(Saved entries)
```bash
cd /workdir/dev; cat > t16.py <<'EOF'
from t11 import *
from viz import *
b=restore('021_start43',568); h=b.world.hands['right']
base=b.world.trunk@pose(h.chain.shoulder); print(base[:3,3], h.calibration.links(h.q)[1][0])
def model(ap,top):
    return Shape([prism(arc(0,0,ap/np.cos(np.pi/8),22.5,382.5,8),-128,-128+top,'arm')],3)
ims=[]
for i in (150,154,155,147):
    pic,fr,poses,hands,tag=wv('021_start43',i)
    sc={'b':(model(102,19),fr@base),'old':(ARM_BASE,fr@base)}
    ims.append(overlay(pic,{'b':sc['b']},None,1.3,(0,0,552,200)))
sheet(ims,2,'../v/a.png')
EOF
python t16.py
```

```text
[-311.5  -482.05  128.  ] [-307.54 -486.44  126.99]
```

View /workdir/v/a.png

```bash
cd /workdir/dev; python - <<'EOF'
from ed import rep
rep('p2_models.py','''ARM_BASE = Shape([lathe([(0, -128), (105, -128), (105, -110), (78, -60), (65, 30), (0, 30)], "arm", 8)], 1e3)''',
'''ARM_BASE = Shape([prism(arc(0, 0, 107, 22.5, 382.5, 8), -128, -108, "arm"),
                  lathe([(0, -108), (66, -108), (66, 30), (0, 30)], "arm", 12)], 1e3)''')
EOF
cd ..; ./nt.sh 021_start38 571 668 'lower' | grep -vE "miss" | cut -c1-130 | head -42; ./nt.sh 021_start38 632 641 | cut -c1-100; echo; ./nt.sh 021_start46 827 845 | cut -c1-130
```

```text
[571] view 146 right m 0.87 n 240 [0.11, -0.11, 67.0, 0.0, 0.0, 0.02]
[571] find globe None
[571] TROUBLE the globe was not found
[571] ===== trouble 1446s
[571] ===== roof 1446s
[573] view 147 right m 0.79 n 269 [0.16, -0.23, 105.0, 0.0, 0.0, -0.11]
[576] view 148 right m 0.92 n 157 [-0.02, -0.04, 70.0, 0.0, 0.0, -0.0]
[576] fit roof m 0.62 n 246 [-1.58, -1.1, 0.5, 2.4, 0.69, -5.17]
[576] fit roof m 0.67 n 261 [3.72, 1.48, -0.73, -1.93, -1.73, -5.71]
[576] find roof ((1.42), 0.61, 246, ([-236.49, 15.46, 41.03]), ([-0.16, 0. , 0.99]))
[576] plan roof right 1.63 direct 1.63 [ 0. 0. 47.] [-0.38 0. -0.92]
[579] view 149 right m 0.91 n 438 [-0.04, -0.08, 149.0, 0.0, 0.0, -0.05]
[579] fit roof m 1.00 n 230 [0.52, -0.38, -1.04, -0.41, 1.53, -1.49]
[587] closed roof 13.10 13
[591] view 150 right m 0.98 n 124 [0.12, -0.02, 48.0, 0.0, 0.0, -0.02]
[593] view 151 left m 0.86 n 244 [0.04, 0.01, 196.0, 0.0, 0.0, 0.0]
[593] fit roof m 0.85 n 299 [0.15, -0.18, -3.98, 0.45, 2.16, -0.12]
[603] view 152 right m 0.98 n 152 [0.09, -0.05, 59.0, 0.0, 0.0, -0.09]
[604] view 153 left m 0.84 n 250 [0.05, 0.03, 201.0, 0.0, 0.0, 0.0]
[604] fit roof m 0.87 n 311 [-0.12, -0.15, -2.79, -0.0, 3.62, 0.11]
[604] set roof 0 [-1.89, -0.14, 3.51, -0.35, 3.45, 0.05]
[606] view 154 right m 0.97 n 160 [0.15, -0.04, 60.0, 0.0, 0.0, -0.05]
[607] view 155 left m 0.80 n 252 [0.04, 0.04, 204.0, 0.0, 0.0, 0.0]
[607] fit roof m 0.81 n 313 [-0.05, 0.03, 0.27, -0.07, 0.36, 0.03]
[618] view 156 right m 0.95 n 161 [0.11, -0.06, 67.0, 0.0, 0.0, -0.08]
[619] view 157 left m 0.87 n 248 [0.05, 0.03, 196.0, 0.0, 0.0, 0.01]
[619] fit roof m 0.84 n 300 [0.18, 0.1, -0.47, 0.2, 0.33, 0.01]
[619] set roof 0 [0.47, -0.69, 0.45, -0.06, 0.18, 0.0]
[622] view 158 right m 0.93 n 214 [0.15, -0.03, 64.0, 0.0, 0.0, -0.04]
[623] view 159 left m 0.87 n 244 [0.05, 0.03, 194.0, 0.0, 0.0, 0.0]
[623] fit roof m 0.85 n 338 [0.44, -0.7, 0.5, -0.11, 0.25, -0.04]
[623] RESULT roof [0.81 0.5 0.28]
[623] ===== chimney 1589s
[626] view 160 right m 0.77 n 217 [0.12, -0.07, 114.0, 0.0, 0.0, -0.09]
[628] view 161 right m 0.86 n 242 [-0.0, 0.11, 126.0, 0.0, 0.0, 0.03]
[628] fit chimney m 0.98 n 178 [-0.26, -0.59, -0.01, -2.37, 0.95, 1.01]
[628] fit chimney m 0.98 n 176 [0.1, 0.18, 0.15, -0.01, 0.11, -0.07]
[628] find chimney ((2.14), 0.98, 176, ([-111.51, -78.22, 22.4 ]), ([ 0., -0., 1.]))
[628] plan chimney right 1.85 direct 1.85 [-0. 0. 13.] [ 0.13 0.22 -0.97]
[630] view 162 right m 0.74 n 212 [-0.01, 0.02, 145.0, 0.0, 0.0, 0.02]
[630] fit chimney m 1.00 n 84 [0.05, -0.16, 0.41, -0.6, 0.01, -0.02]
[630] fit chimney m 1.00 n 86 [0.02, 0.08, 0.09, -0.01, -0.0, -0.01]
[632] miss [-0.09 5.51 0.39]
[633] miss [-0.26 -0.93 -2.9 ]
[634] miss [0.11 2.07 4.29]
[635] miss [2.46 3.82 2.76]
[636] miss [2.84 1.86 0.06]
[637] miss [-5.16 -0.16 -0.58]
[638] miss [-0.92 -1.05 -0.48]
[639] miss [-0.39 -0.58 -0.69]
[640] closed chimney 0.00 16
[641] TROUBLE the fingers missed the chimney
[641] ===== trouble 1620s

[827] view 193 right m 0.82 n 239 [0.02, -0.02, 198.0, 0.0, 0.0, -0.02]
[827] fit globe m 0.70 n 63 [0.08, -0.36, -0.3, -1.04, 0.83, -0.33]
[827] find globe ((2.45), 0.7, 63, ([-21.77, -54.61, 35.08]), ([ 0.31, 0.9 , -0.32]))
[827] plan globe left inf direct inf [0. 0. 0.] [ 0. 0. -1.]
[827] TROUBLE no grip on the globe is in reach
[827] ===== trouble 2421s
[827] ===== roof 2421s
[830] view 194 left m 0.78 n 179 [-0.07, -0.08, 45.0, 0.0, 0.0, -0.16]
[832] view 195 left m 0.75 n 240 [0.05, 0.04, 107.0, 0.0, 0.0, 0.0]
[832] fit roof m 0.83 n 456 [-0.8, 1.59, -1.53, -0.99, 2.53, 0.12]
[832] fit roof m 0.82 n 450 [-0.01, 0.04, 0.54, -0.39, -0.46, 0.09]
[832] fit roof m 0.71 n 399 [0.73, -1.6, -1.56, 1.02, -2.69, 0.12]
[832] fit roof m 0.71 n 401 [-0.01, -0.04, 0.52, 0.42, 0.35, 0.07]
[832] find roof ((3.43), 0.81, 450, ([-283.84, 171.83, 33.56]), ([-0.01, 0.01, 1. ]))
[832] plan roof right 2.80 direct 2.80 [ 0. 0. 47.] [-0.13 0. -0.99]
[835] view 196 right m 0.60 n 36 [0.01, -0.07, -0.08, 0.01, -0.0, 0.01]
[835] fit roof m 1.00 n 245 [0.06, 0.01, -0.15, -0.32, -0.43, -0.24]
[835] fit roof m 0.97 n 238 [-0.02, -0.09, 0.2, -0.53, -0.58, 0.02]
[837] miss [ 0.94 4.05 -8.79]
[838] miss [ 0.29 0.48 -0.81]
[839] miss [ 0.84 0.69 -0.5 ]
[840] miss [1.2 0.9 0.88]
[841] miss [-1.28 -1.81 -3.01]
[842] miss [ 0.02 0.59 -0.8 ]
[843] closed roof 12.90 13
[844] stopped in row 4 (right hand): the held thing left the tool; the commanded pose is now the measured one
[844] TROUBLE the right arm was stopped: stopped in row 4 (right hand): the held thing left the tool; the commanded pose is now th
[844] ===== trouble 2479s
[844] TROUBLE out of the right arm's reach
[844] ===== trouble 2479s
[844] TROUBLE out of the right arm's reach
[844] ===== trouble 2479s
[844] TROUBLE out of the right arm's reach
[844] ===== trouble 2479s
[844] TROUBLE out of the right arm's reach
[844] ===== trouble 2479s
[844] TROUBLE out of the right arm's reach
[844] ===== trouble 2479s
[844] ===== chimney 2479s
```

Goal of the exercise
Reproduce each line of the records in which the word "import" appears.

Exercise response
from t11 import *
from viz import *
from ed import rep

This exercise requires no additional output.